In February 2024, the EPA announced over $3.2 billion would be made available through the Drinking Water State Revolving Fund to expand access to clean drinking water across the country, bringing the total amount of funding announced under this category to $8.9 billion.
The Department of the Interior's Bureau of Reclamation is investing $1 billion from the Bipartisan Infrastructure Law to construct seven major Rural Water Projects to deliver new supplies of clean drinking water to rural communities.

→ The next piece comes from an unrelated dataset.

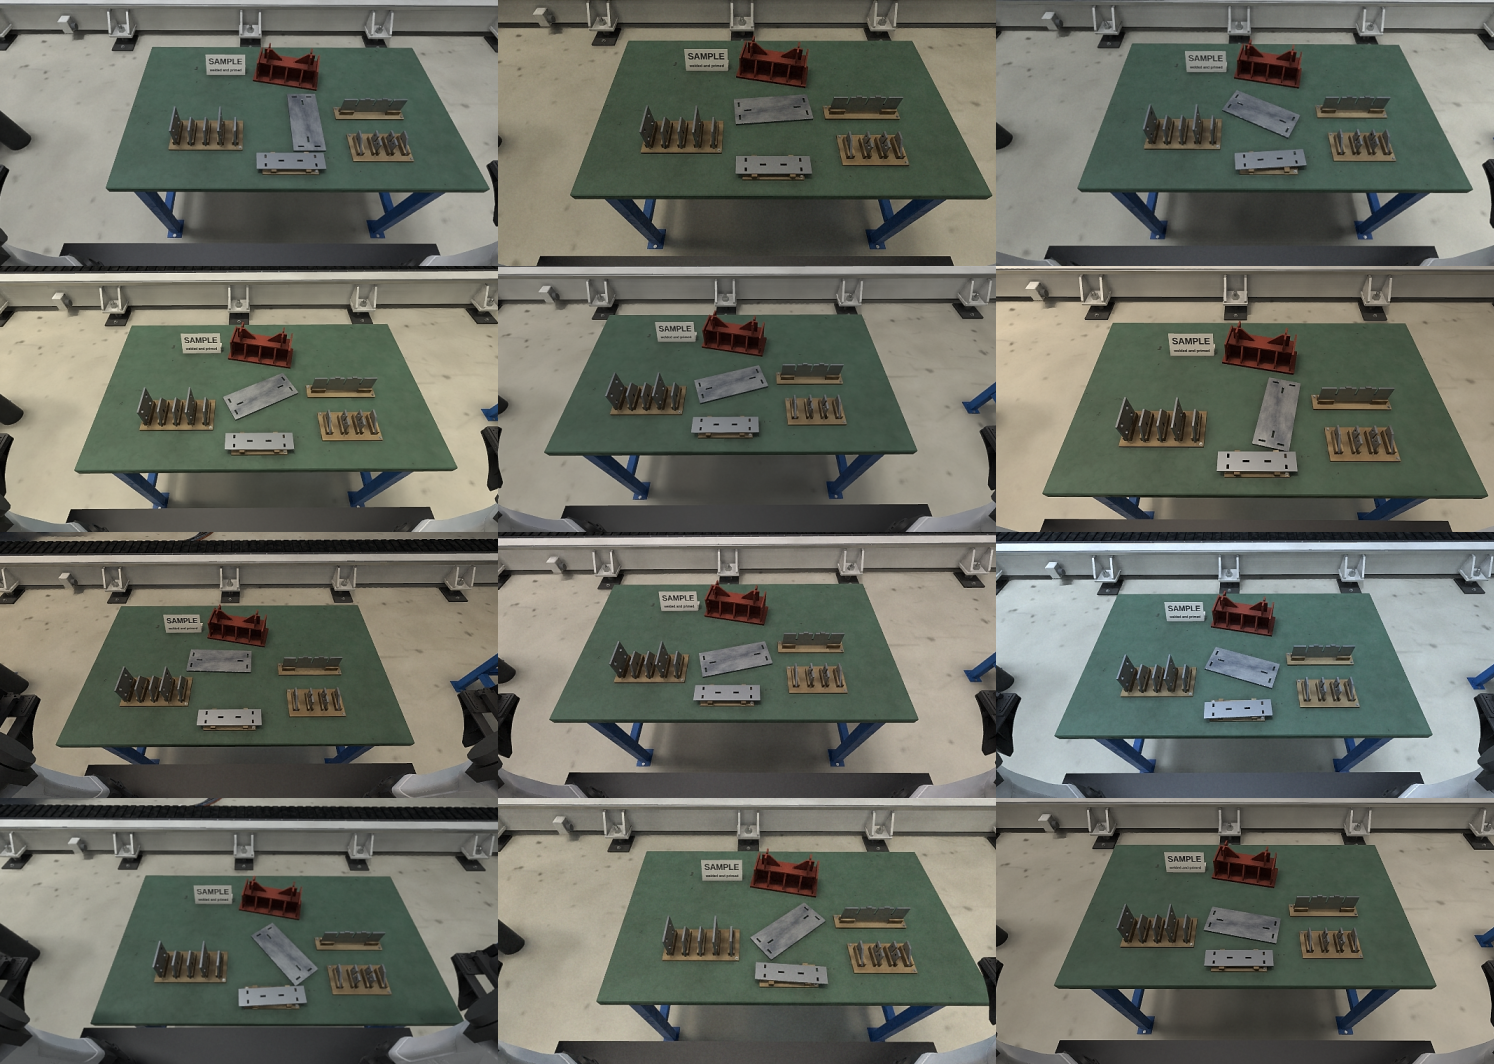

Shumate believes that in the wake of some tragic events surrounding water quality in Flint Michigan and Jackson, Mississippi, the job of managing water utilities has moved "from keeping the water bill small, to keeping the water safe." The EPA estimates that the United States needs $650 billion over the next 20 years to improve safe drinking water infrastructure.
Sewage and wastewater disposal spending will top $46 billion in 2024, according to the FMI Forecast, 10 percent higher than in 2023. FMI said the growth can be attributed to a recent wave of residential and manufacturing investment, domestic migration, a desire to improve resiliency and the regulatory environment.
Carrick said he has never seen such a large number of water and wastewater projects mega projects, topping $1 billion, with higher costs driving up the cost of projects. For example, the Austin City Council recently approved contracts to complete design and construct significant enhancements and expansion of the Walnut Creek Wastewater Treatment Plant, which is projected to cost more than $1 billion. In California, a $4 billion large reservoir
"Construction spending for water and wastewater is surging," said Fritz. "Spending in the category is up 56 percent since February 2020. For context, spending in the category increased just 61 percent from the start of 2002 [when the U.S. Census Bureau began tracking it] to the start of 2020."
Communication Outlook
The need for faster and more reliable networks to accommodate an increasingly connected world as well as the growing use of artificial intelligence (AI), will increase communication spending by 5 percent in 2024, according to FMI's forecast. The Broadband Equity, Access and Deployment (BEAD) Program, also provides $42.45 billion to expand high-speed internet access by funding planning, infrastructure deployment and adoption programs.
Shumate believes telecom is the one sector where funds have been somewhat delayed in 2024.
"It's the challenge of the federal funds impacting the market," he said.
Election Impact On the Forecast?
With a November election on the horizon, there's no doubt utilities and utility contractors are concerned with how the outcome will impact their plans.
Shumate believes bipartisanship will prevail when it comes to infrastructure investment.
"There's a new industrialization movement inside of the U.S. that is emphasizing our infrastructure, the things that impact our ability to compete with the world," he said. The two points on which both sides generally agree are not wanting to get beat by China and making sure the U.S. remains competitive.
Labor's Impact On utility Infrastructure Forecast
"The one thing that limits contractors is people," said Shumate, "and that is a long-term structural problem that is not going to get fixed quickly."
Carrick agrees that labor is a huge challenge in almost every industry and construction in particular.
"The amount of hiring is not keeping up with openings," he said.
In summary, the mid-year outlook for utility infrastructure spending remains very positive for electric power, water and wastewater, communications, and even natural gas. The biggest potential threat is being able to access the workforce and technology to get the job done.